Más que obvio era que todos y cada uno de los aldeanos de Clanacia conocían a su majestad, al rey que había puesto en peligro todas sus tierras por querer proteger a una única zona que, según la mayoría de los criterios, no valía la pena. La batalla por el Desierto del Norte había sido tal, que el terror de Calisto por las amenazas por parte de sus súbditos al enterarse de una posible guerra lo habían hecho temblar tanto, que ordenó a su joven hechicero a realizar un poderoso conjuro ubicado en las últimas páginas del libro que se le había sido entregado.

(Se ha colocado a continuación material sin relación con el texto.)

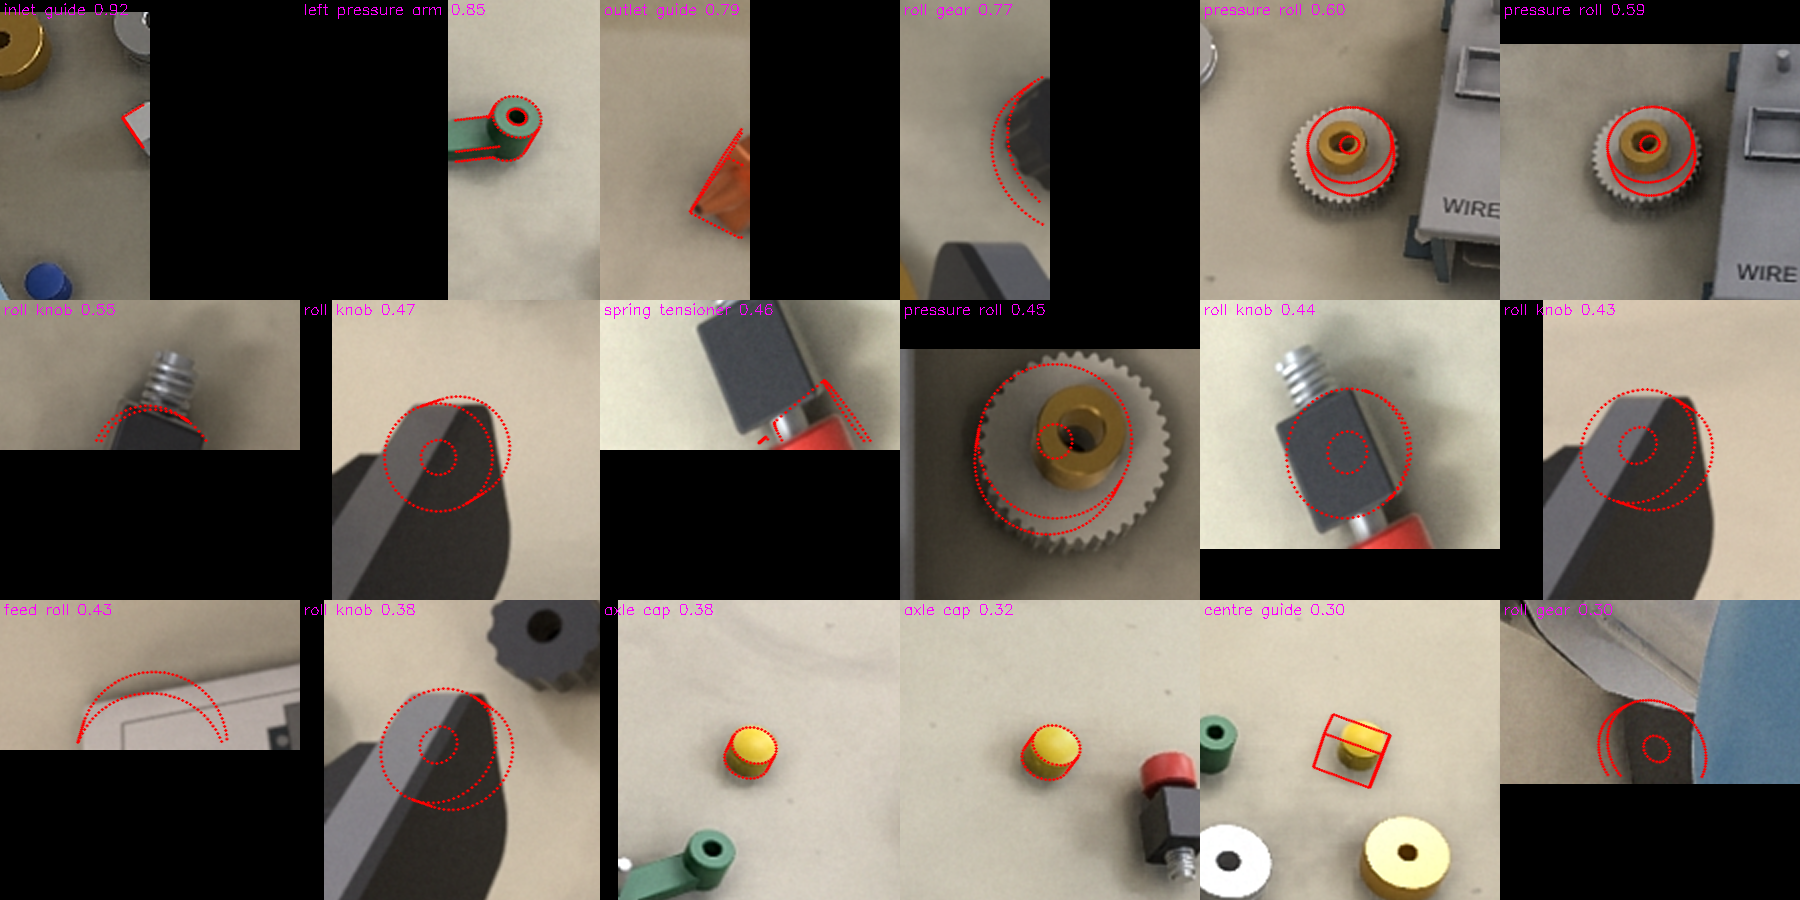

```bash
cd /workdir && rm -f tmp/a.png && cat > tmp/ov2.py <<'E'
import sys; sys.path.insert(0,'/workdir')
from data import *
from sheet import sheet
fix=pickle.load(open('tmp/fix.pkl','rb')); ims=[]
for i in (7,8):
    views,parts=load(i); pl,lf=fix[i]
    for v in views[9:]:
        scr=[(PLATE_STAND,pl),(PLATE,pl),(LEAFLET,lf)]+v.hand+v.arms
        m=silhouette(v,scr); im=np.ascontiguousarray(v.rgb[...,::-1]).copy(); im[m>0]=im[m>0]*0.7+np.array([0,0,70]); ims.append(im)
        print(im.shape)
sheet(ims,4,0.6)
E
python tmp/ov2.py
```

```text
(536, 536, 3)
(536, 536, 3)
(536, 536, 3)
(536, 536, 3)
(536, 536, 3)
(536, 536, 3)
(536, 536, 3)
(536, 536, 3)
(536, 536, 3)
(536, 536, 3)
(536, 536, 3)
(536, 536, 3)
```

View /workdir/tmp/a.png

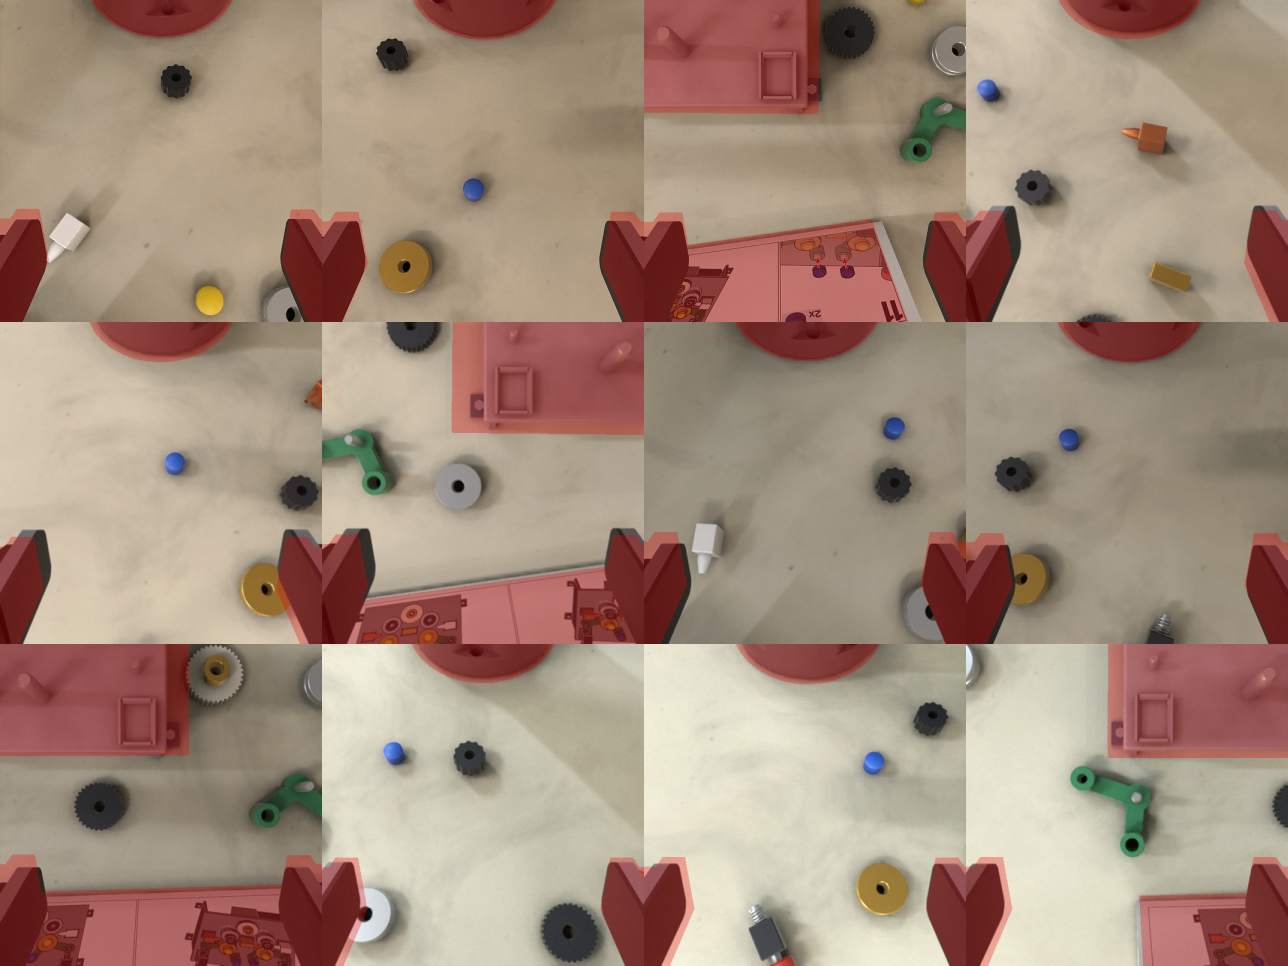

La promesa de todo esto era que jamás en su vida Alistair tendría que mencionar lo que había hecho. Fuera del palacio, la gente del reino no tenía ni la más mínima idea del porqué de la guerra. Pasaron semanas, meses y años creyendo que la culpa la tenía Absalón, que aquel reino era la mayor amenaza de todas, que aquellos eran sus peores enemigos. Que hasta los aldeanos de allí eran parte de una conspiración por tomar las tierras de Clanacia, encabezada por sus "codiciosas" majestades.

Qué tristeza daba recordar, tanto para Alistair como para los demás sirvientes y habitantes del palacio, saber que la culpa la tenía una única persona.

El hechicero trataba de eliminar ese recuerdo de su memoria sin necesidad de utilizar su magia para hacerlo, pero se le era algo irrealizable. Al leer el hechizo en la anteúltima página del libro no pudo evitar recordar la ingenuidad de la gente al creer una cosa totalmente absurda. Tampoco pudo olvidar otra parte de la promesa: jamás volver a utilizar aquel hechizo, al menos que Calisto o algún otro ente del palacio se lo ordenase. Sin embargo, no podía negarse en esa ocasión. Reconoció perfectamente la sensatez de su princesa cuando se apuntó en la búsqueda de uno de sus mejores amigos y también aceptó que tendría que verse obligado a cumplir su último deseo antes de contraer matrimonio: vivir una aventura.

Con las palabras mágicas escritas sobre la anteúltima página del libro, Alistair cerró los ojos con todas sus fuerzas y alzó las manos para moverlas de manera suave por los aires de su habitación mientras dictaba el conjuro en voz baja, temblando a la vez por lo que estaba a punto de causar.